What are the symptoms of rejection of liver transplantation?

liver transplantation and graft patients may suffer from complications if the transplanted organ is rejected by the body. Although doctors are trying to compare donors with recipients according to the type of tissue and cells, it may be rejected when the immune system identifies the transplanted tissue as foreign. The common symptoms of the rejection of the liver transplant include fever, abdominal pain or swelling, irritability, fatigue, colored skin and colored urine. While many of these symptoms are mild and often are part of the recovery and adaptation process, prolonged or more extreme symptoms may indicate rejection. Patients suffering from symptoms of rejection should immediately consult a doctor. In the case of fever, the temperature is higher than 100 ° F (37.7 ° C) is a strong symptom of the tissue rejection, although even a small increase in body temperature can indicate a problem. Pain, tenderness and swelling of the tissue in the abdominal region may be caused by post-surgical bruise or infections, but can also mean rejection of tissue. If two or more of youCHTO symptoms have occurred in tandem, they may be a firm indicator of rejection of transplantation as more serious side effects.

More obvious reactions may include stools of clay, jaundice and brown urine. These symptoms are less easily mistaken with other diseases and are certainly aimed at rejecting liver transplantation. Because the liver processes toxins in the body, colored skin, stools and urine usually indicate the improper function of the liver or failure. Regular testing of liver function can also determine the failure of early stage or advanced transplantation.
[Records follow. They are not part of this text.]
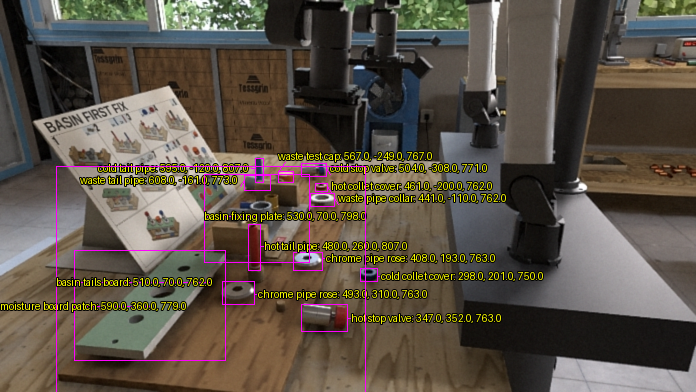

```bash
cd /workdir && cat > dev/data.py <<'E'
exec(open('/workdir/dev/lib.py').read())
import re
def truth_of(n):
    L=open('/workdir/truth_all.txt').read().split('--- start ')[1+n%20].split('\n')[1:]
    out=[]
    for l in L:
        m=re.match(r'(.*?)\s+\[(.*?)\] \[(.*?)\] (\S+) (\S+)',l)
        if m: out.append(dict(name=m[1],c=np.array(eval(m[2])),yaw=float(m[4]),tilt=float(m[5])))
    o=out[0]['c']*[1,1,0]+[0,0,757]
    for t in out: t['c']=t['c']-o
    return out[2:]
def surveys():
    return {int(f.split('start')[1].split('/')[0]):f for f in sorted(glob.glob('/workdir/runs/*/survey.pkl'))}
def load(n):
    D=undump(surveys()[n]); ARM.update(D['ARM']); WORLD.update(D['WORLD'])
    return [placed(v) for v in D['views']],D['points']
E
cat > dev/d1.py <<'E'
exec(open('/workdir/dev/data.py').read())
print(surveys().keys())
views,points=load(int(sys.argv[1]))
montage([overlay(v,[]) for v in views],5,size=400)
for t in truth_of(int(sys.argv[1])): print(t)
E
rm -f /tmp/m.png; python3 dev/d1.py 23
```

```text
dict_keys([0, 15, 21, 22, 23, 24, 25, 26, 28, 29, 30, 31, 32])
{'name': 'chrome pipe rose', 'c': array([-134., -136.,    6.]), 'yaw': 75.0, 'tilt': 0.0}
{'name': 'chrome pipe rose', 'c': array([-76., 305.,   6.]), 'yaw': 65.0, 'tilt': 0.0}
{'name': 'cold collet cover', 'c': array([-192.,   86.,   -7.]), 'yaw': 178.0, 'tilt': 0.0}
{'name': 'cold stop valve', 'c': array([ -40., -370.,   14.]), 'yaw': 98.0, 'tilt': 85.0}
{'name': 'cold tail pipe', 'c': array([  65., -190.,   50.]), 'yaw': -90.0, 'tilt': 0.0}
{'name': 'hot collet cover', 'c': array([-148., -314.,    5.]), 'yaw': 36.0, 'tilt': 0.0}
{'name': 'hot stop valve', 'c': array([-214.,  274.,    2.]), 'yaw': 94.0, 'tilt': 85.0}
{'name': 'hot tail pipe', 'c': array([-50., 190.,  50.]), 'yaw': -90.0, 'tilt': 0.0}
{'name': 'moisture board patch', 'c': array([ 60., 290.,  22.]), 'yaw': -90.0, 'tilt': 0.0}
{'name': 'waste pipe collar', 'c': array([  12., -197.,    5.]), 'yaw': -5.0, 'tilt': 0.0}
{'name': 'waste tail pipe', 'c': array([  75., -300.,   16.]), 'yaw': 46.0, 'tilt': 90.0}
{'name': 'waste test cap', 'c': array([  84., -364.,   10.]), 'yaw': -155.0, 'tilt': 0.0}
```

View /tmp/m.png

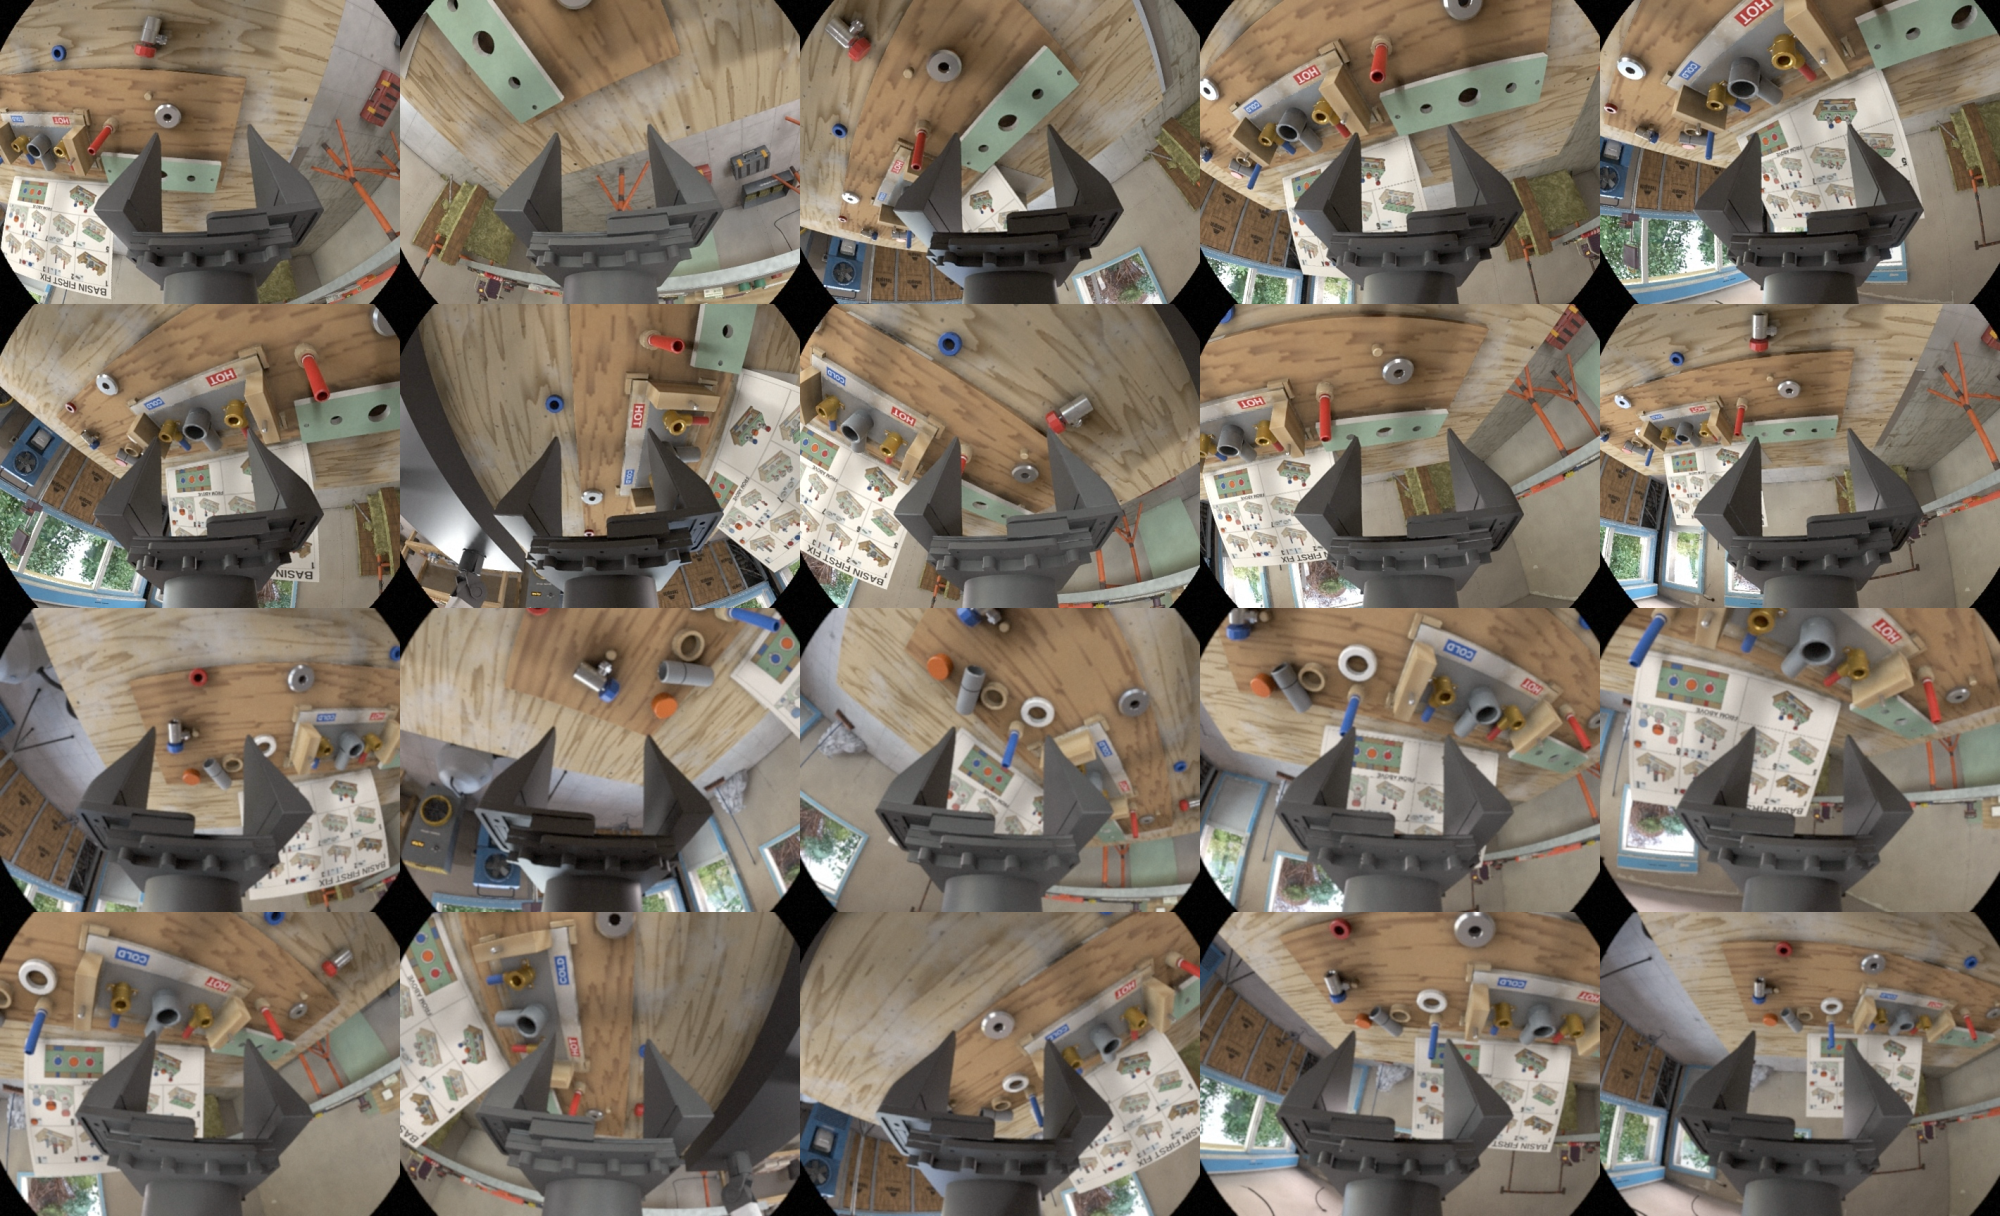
Some patients suffer from any symptom of the Semom rejection of the liver transplantation until the transplanted organ fails. These people are often exposed to the highest risk of serious side effects because they lack brands of early warning. Patients with liver transplantation, even those who seem to recover well should be carefully monitored in terms of whatIf signs of sudden failure or rejection and should receive emergency care immediately after transplant failure.

Rejection drugs are usually prescribed to adapt the patient's body the presence of foreign tissue. Many transplant patients are required to maintain a drug regime for the rest of their lives to prevent the rejection of the tissue in the late stage. Although the medicine is often successful, in some cases the patient's body develops tolerance over time, and after months or years without an incident, it can still reject the transplanted liver. Regular monitoring and medical care is required to ensure proper function of the liver and prevent later rejection of liver transplantation.